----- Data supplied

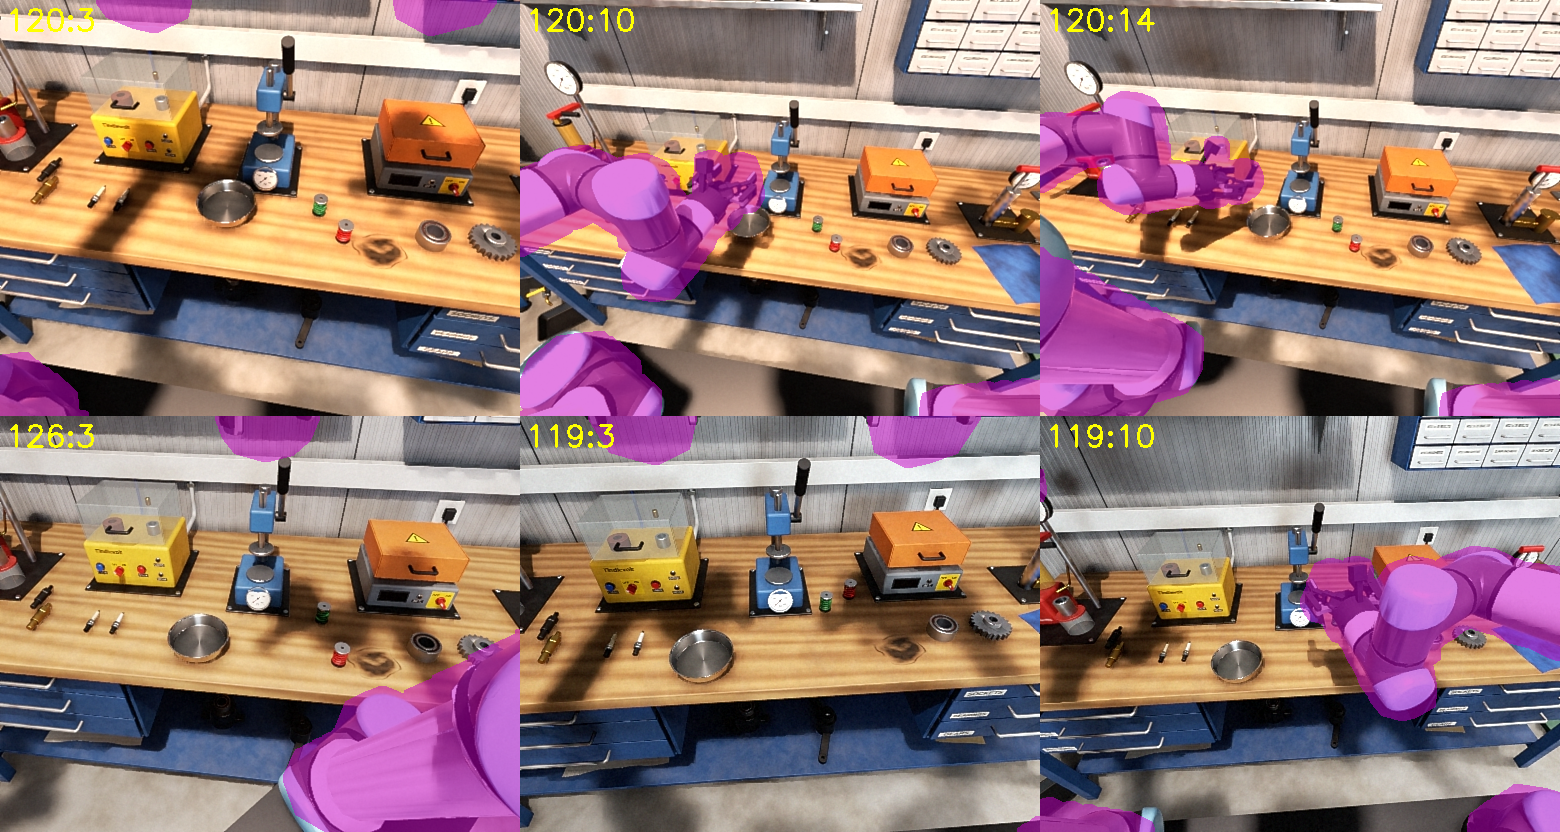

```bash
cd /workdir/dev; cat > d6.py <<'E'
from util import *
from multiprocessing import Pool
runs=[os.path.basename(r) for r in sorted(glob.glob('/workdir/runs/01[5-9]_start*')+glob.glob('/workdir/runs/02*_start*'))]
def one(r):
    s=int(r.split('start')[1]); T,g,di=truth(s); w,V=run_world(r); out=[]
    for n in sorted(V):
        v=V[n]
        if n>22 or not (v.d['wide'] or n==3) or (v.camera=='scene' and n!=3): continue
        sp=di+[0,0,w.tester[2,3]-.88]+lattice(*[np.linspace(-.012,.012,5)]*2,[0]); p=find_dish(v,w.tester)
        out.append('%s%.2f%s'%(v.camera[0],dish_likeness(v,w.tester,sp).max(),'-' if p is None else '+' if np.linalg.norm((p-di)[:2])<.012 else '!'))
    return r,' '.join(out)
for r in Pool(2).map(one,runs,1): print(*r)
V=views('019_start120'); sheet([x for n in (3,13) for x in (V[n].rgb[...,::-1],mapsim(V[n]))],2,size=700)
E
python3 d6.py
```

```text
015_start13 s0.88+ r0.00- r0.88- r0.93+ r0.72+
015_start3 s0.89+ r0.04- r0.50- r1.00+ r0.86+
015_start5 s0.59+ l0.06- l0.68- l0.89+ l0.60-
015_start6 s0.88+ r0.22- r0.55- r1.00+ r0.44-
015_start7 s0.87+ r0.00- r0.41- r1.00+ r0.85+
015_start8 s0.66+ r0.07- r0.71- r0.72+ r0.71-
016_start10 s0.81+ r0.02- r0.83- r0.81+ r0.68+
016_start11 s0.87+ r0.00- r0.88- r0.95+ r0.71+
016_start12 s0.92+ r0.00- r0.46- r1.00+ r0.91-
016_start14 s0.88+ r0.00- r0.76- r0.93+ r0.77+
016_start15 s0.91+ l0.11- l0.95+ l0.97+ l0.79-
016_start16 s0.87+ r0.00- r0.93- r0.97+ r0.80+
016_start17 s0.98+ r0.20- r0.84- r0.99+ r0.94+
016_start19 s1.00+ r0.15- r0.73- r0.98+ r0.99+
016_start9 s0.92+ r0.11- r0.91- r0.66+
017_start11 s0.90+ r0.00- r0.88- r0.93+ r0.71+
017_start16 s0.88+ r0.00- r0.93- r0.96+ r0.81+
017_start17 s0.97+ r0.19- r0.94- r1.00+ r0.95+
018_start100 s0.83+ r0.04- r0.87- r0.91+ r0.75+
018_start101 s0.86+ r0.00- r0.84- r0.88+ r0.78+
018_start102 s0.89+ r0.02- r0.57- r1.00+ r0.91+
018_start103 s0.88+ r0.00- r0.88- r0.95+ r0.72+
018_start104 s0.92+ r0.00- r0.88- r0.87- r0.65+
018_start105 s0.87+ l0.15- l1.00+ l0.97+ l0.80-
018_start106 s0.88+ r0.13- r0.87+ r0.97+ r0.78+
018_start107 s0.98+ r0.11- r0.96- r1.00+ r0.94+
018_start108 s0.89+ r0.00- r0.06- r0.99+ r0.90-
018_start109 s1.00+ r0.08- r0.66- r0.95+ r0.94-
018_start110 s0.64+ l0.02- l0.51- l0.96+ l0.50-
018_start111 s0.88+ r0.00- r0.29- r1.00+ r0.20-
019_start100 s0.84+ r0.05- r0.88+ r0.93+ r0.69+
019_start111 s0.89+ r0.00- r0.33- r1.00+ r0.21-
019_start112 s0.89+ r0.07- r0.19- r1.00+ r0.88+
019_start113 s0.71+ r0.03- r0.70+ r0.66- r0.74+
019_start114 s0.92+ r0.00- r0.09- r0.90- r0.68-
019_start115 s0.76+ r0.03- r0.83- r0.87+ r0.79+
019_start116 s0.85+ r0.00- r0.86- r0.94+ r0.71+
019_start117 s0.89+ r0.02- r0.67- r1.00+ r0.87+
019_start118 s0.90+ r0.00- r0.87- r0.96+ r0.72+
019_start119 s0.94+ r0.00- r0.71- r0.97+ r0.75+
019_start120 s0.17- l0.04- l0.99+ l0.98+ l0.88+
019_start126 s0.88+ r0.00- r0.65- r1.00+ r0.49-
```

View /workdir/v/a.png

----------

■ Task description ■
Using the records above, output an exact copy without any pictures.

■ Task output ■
```bash
cd /workdir/dev; cat > d6.py <<'E'
from util import *
from multiprocessing import Pool
runs=[os.path.basename(r) for r in sorted(glob.glob('/workdir/runs/01[5-9]_start*')+glob.glob('/workdir/runs/02*_start*'))]
def one(r):
    s=int(r.split('start')[1]); T,g,di=truth(s); w,V=run_world(r); out=[]
    for n in sorted(V):
        v=V[n]
        if n>22 or not (v.d['wide'] or n==3) or (v.camera=='scene' and n!=3): continue
        sp=di+[0,0,w.tester[2,3]-.88]+lattice(*[np.linspace(-.012,.012,5)]*2,[0]); p=find_dish(v,w.tester)
        out.append('%s%.2f%s'%(v.camera[0],dish_likeness(v,w.tester,sp).max(),'-' if p is None else '+' if np.linalg.norm((p-di)[:2])<.012 else '!'))
    return r,' '.join(out)
for r in Pool(2).map(one,runs,1): print(*r)
V=views('019_start120'); sheet([x for n in (3,13) for x in (V[n].rgb[...,::-1],mapsim(V[n]))],2,size=700)
E
python3 d6.py
```

```text
015_start13 s0.88+ r0.00- r0.88- r0.93+ r0.72+
015_start3 s0.89+ r0.04- r0.50- r1.00+ r0.86+
015_start5 s0.59+ l0.06- l0.68- l0.89+ l0.60-
015_start6 s0.88+ r0.22- r0.55- r1.00+ r0.44-
015_start7 s0.87+ r0.00- r0.41- r1.00+ r0.85+
015_start8 s0.66+ r0.07- r0.71- r0.72+ r0.71-
016_start10 s0.81+ r0.02- r0.83- r0.81+ r0.68+
016_start11 s0.87+ r0.00- r0.88- r0.95+ r0.71+
016_start12 s0.92+ r0.00- r0.46- r1.00+ r0.91-
016_start14 s0.88+ r0.00- r0.76- r0.93+ r0.77+
016_start15 s0.91+ l0.11- l0.95+ l0.97+ l0.79-
016_start16 s0.87+ r0.00- r0.93- r0.97+ r0.80+
016_start17 s0.98+ r0.20- r0.84- r0.99+ r0.94+
016_start19 s1.00+ r0.15- r0.73- r0.98+ r0.99+
016_start9 s0.92+ r0.11- r0.91- r0.66+
017_start11 s0.90+ r0.00- r0.88- r0.93+ r0.71+
017_start16 s0.88+ r0.00- r0.93- r0.96+ r0.81+
017_start17 s0.97+ r0.19- r0.94- r1.00+ r0.95+
018_start100 s0.83+ r0.04- r0.87- r0.91+ r0.75+
018_start101 s0.86+ r0.00- r0.84- r0.88+ r0.78+
018_start102 s0.89+ r0.02- r0.57- r1.00+ r0.91+
018_start103 s0.88+ r0.00- r0.88- r0.95+ r0.72+
018_start104 s0.92+ r0.00- r0.88- r0.87- r0.65+
018_start105 s0.87+ l0.15- l1.00+ l0.97+ l0.80-
018_start106 s0.88+ r0.13- r0.87+ r0.97+ r0.78+
018_start107 s0.98+ r0.11- r0.96- r1.00+ r0.94+
018_start108 s0.89+ r0.00- r0.06- r0.99+ r0.90-
018_start109 s1.00+ r0.08- r0.66- r0.95+ r0.94-
018_start110 s0.64+ l0.02- l0.51- l0.96+ l0.50-
018_start111 s0.88+ r0.00- r0.29- r1.00+ r0.20-
019_start100 s0.84+ r0.05- r0.88+ r0.93+ r0.69+
019_start111 s0.89+ r0.00- r0.33- r1.00+ r0.21-
019_start112 s0.89+ r0.07- r0.19- r1.00+ r0.88+
019_start113 s0.71+ r0.03- r0.70+ r0.66- r0.74+
019_start114 s0.92+ r0.00- r0.09- r0.90- r0.68-
019_start115 s0.76+ r0.03- r0.83- r0.87+ r0.79+
019_start116 s0.85+ r0.00- r0.86- r0.94+ r0.71+
019_start117 s0.89+ r0.02- r0.67- r1.00+ r0.87+
019_start118 s0.90+ r0.00- r0.87- r0.96+ r0.72+
019_start119 s0.94+ r0.00- r0.71- r0.97+ r0.75+
019_start120 s0.17- l0.04- l0.99+ l0.98+ l0.88+
019_start126 s0.88+ r0.00- r0.65- r1.00+ r0.49-
```

View /workdir/v/a.png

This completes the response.